Лабиринт верности (СИ) - Чуринов Владимир. Страница 1
Владимир Андреевич Чуринов
Реймунд Стург. Убийца. Лабиринт верности
Книга о житии и бытии волею судеб агента Альянса убийц Реймунда Стурга в тяжкую и занимательную годину начала 8 века от основания Алмарской Империи.
Пролог
Красная луна, облаченная саваном рваных облаков, кровавыми пятнами темнеющих на фоне звездного неба, наблюдала за миром смертных. Алчно, жестоко, азартно, насмешливо.

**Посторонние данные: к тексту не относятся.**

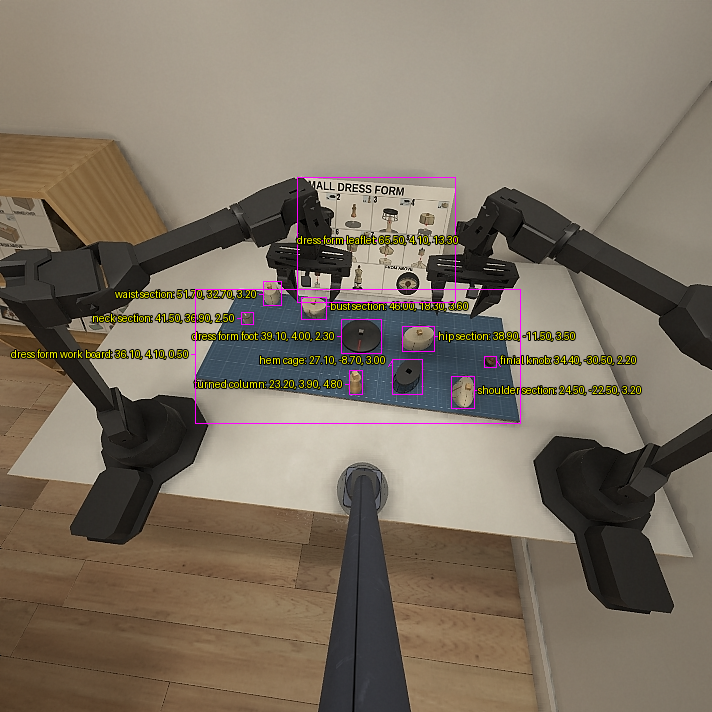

Взор ночного светила, свежей раной алевшего в высоких небесах, изукрасил мирный пляж, раскинувшийся далеко внизу, цветами поля боя. Туман пороховым дымом наползал из низин, смело отвоевывая себе право до утра. Сизым хозяином стелился над твердой землей. И низкими волнами, что нестройными рядами накатывались на плоские камни природных береговых бастионов.
Серый песок пляжа обратился в ночной тьме вязким обсидианом, злокозненным омутом острых песчинок, из которых черепами давно прошедших сражений выступали обглоданные морем валуны.
По пляжу бежал человек. Тяжело дыша, спотыкаясь, все больше увязая подкованными ботфортами в мягкой ловушке под ногами. Бежать ему было сложно, неудобно, а главное стыдно.
Стыдно и чертовски обидно убегать, дрожа всем телом, падая, то ли от сешки, то ли от страха, то и дело оглядываясь назад, с ужасом замечая приближающегося преследователя.
Особенно когда тебя зовут Эдгар Канатоходец. И ты с одним кортиком выходишь против троих хорошо вооруженных головорезов, и остаешься победителем, разве что с парой царапин. А Канатоходцем тебя прозвали, ибо ты всегда ходишь по краю, на грани закона, на грани риска, на грани смерти. И всегда выживаешь. Когда в таверне тебя ждут верные друзья и восторженные шлюхи, а в сундуке недвусмысленно бряцает золото — верный спутник удачи, посылающей победы.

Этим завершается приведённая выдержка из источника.